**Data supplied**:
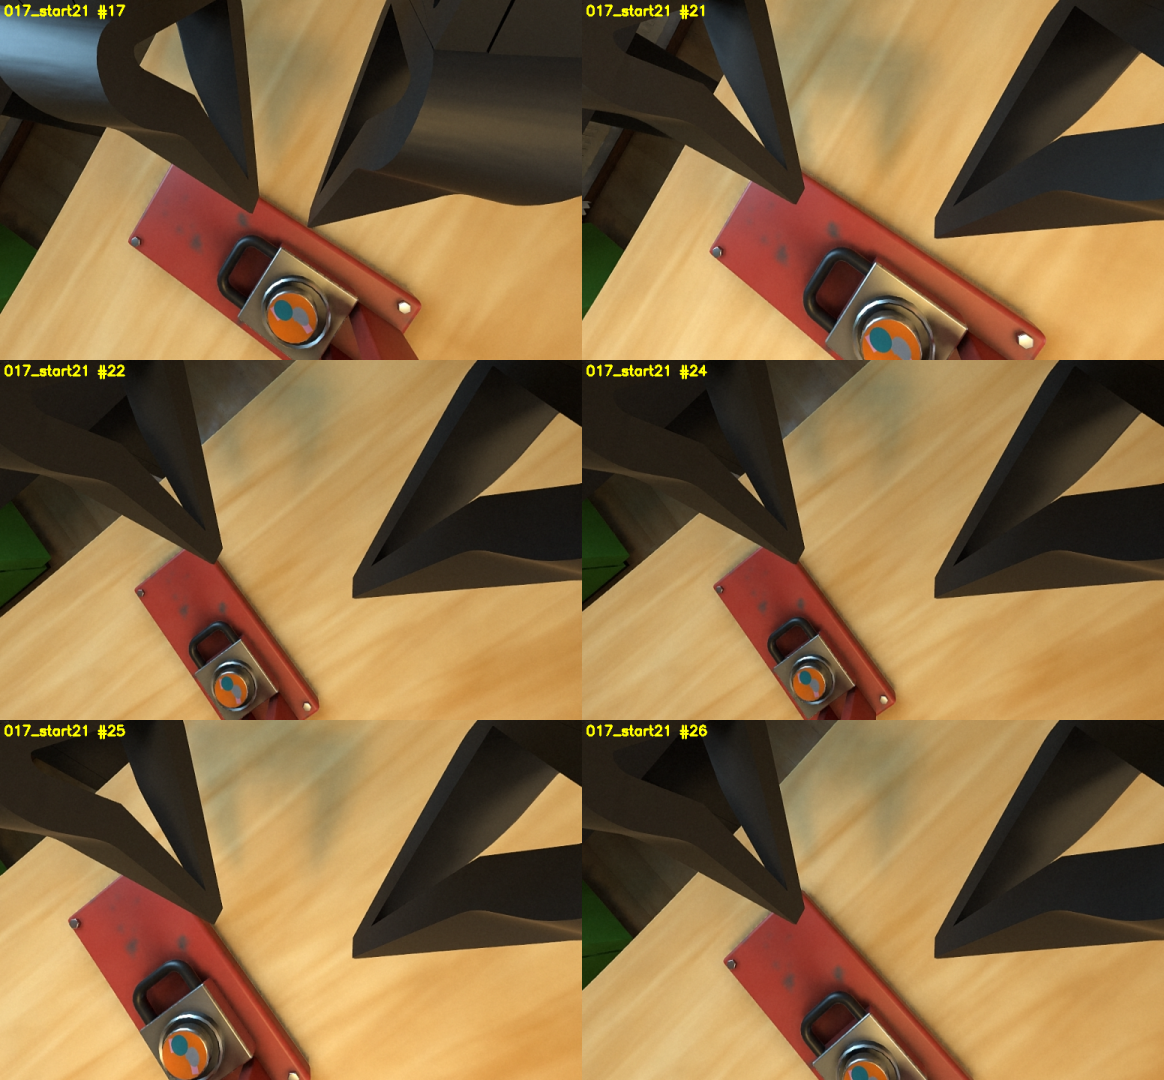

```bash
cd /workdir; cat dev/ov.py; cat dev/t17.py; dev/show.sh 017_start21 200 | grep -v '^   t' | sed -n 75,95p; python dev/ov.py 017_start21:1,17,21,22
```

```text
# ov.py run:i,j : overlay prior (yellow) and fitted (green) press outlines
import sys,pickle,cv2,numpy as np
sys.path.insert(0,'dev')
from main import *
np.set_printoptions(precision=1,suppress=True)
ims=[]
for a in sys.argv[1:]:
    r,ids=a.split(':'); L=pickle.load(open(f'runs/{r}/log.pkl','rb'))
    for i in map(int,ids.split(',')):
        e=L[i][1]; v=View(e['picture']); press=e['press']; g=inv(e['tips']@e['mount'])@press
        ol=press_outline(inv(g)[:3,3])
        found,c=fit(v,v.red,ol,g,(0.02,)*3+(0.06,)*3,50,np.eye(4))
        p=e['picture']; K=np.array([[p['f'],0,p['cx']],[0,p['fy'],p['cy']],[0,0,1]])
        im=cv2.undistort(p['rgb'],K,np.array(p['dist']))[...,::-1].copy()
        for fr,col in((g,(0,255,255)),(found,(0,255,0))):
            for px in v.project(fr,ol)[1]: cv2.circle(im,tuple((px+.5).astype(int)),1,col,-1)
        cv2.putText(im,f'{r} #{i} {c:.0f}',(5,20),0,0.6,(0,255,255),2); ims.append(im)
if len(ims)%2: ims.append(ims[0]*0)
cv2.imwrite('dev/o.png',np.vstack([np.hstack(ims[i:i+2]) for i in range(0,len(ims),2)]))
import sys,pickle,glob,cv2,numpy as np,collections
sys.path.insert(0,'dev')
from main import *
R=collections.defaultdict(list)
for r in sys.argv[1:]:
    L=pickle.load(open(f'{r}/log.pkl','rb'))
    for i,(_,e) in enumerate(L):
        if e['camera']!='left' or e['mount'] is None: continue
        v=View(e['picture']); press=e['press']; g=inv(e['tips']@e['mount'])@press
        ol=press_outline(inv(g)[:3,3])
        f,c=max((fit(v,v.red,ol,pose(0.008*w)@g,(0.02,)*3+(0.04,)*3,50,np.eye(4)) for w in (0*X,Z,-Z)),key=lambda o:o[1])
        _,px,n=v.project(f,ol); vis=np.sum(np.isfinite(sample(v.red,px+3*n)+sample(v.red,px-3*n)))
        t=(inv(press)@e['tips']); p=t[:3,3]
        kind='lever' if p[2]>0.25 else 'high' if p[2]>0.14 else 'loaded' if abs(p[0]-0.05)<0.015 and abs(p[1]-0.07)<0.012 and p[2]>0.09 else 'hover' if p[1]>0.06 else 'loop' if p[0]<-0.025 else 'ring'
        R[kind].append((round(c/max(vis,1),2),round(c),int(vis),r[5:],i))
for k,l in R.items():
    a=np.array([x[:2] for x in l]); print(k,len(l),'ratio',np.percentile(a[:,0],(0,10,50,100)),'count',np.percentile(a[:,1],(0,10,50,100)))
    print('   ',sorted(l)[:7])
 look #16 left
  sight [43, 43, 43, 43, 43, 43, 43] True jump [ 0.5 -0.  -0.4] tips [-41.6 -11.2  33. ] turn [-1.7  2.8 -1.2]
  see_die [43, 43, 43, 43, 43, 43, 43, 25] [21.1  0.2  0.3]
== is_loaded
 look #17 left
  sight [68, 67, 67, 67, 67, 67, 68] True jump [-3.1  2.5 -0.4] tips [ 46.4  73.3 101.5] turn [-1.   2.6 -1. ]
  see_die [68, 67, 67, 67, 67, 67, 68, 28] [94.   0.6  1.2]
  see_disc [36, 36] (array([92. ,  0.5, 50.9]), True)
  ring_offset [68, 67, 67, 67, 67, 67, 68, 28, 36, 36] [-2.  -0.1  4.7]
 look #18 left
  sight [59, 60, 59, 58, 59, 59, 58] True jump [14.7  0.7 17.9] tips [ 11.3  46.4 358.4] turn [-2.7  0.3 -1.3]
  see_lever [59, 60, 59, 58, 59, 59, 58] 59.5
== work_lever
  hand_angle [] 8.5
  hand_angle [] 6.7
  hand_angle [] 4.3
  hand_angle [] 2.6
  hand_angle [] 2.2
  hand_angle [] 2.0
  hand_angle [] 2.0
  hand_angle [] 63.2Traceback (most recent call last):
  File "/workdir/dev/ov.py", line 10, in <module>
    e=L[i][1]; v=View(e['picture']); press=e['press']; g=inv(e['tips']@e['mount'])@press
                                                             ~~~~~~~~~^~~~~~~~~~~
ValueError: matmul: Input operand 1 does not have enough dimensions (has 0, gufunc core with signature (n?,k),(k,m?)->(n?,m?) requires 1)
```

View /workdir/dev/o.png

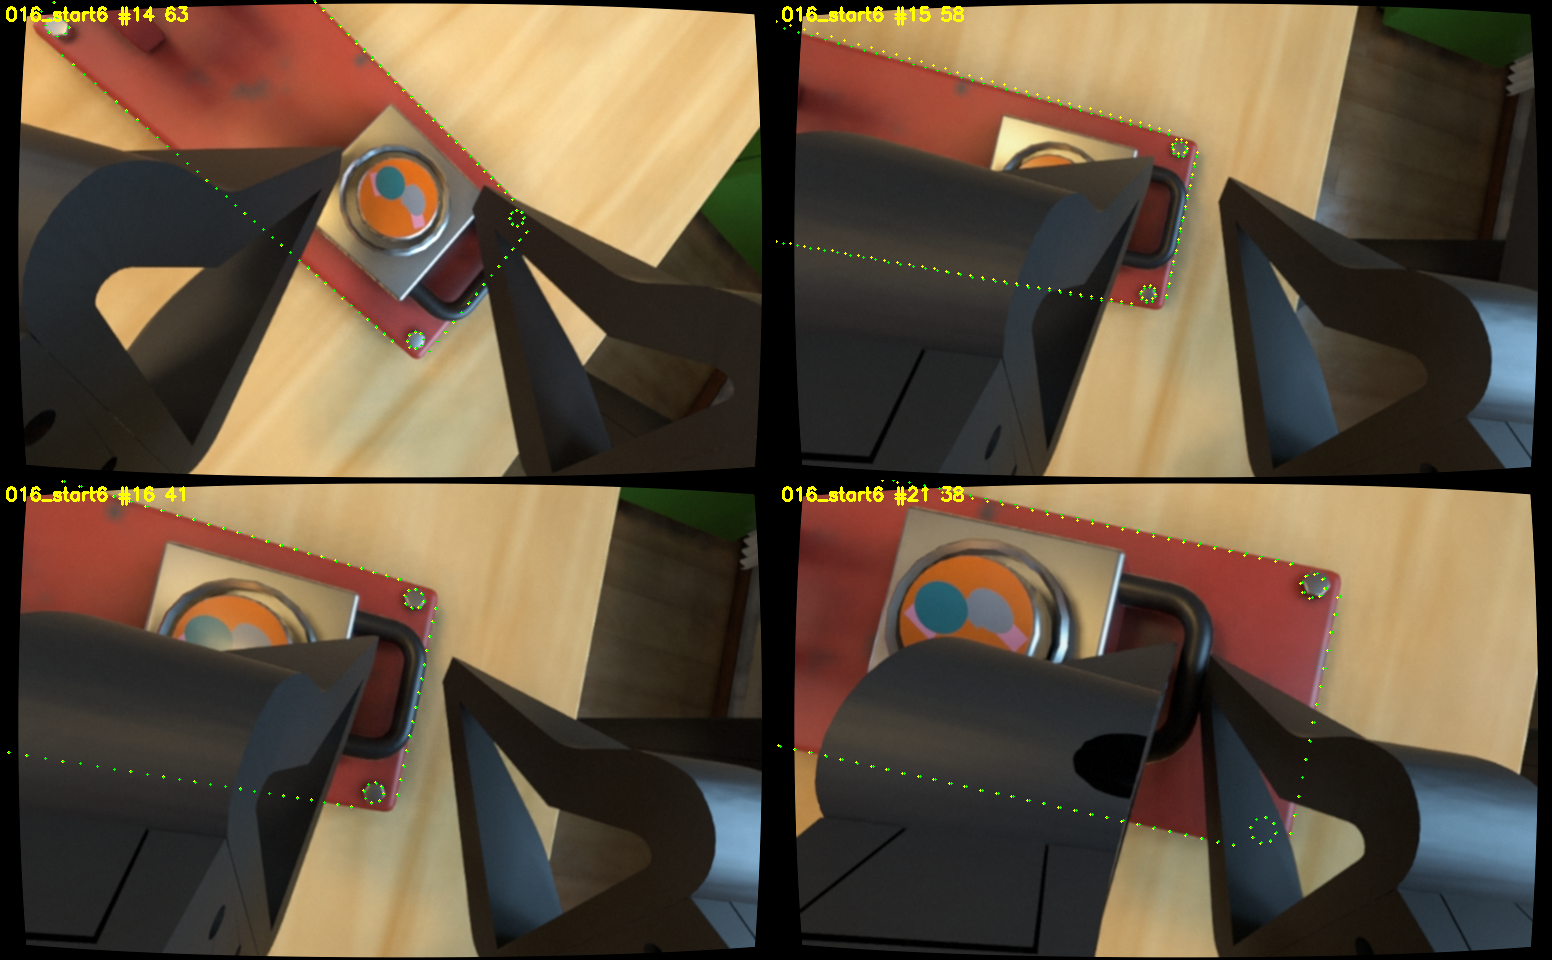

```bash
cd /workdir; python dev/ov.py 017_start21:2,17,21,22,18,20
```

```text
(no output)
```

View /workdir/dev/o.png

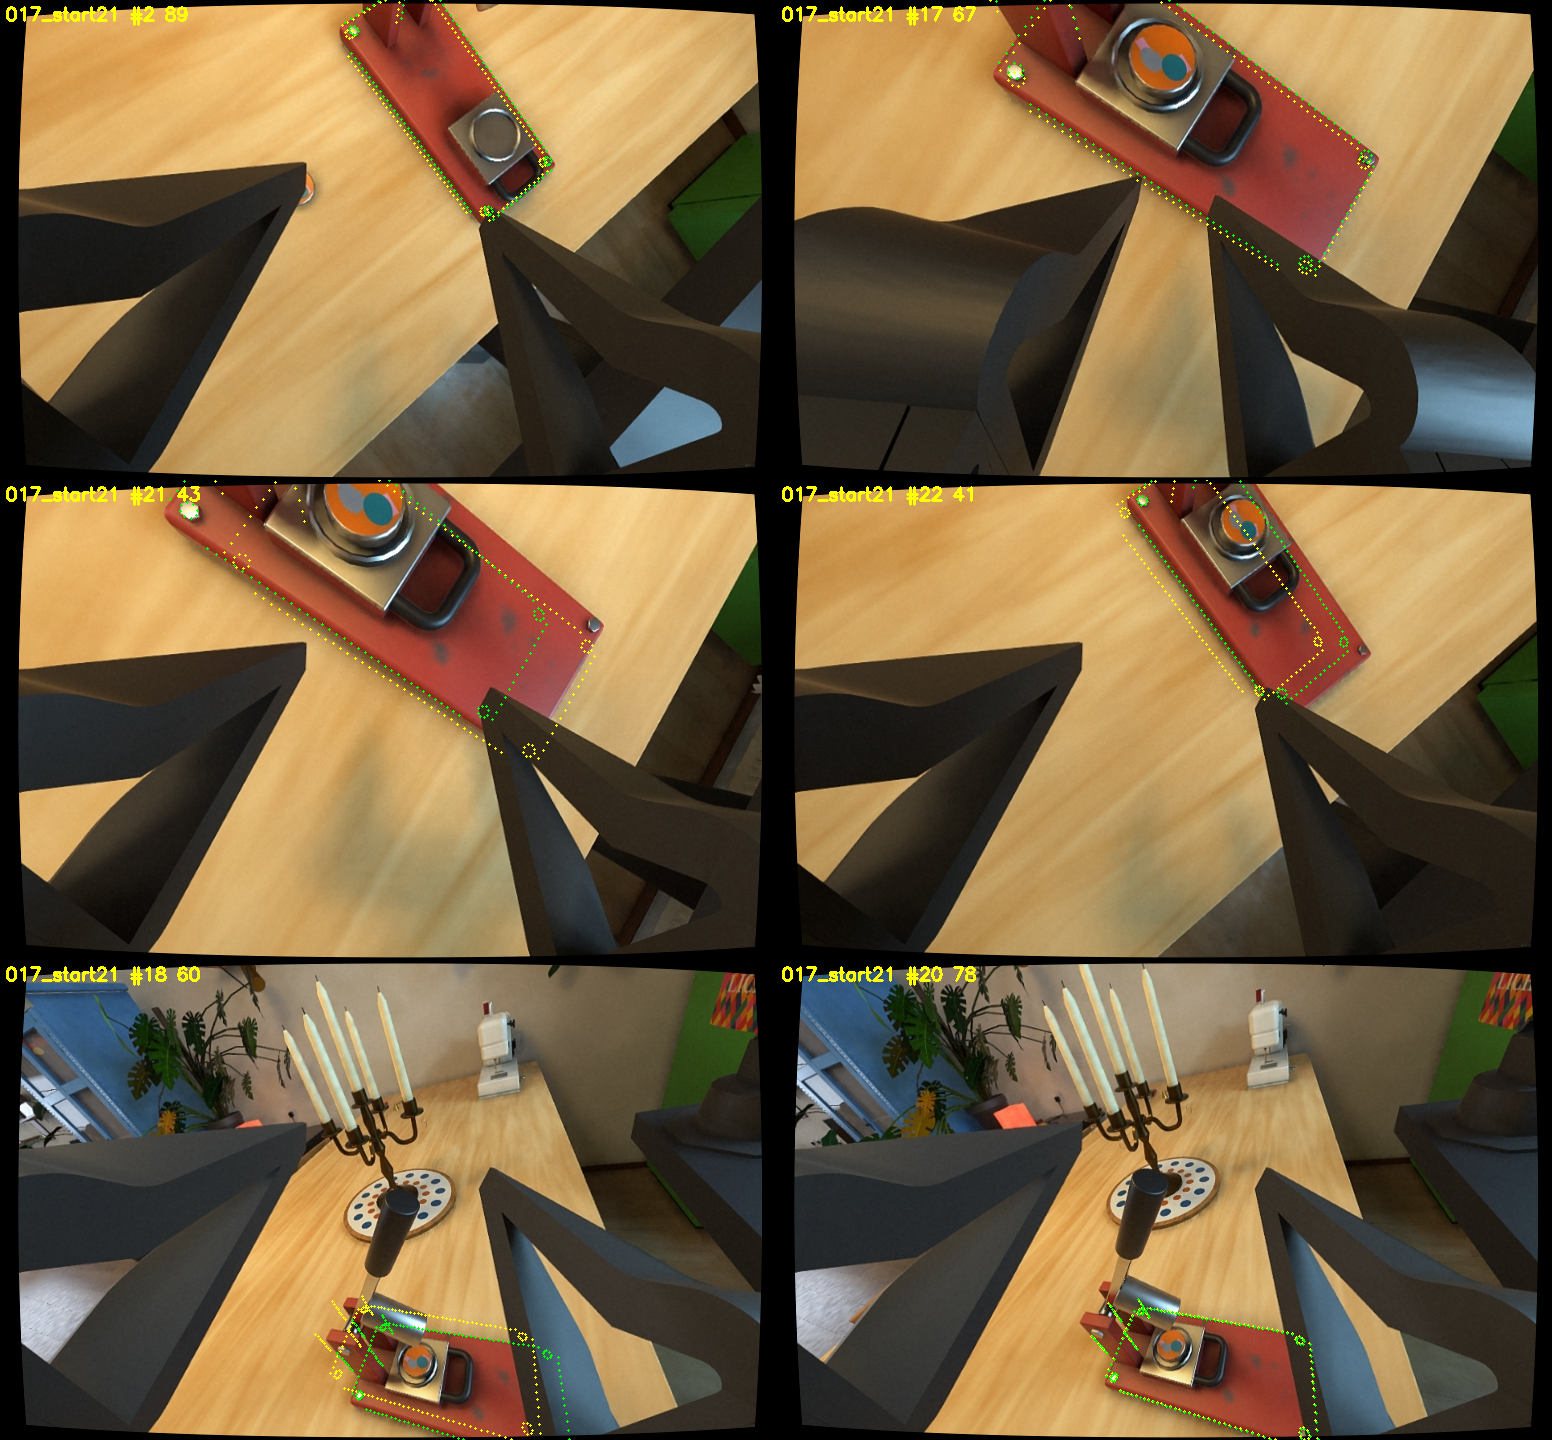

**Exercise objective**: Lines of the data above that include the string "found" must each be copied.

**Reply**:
        found,c=fit(v,v.red,ol,g,(0.02,)*3+(0.06,)*3,50,np.eye(4))
        for fr,col in((g,(0,255,255)),(found,(0,255,0))):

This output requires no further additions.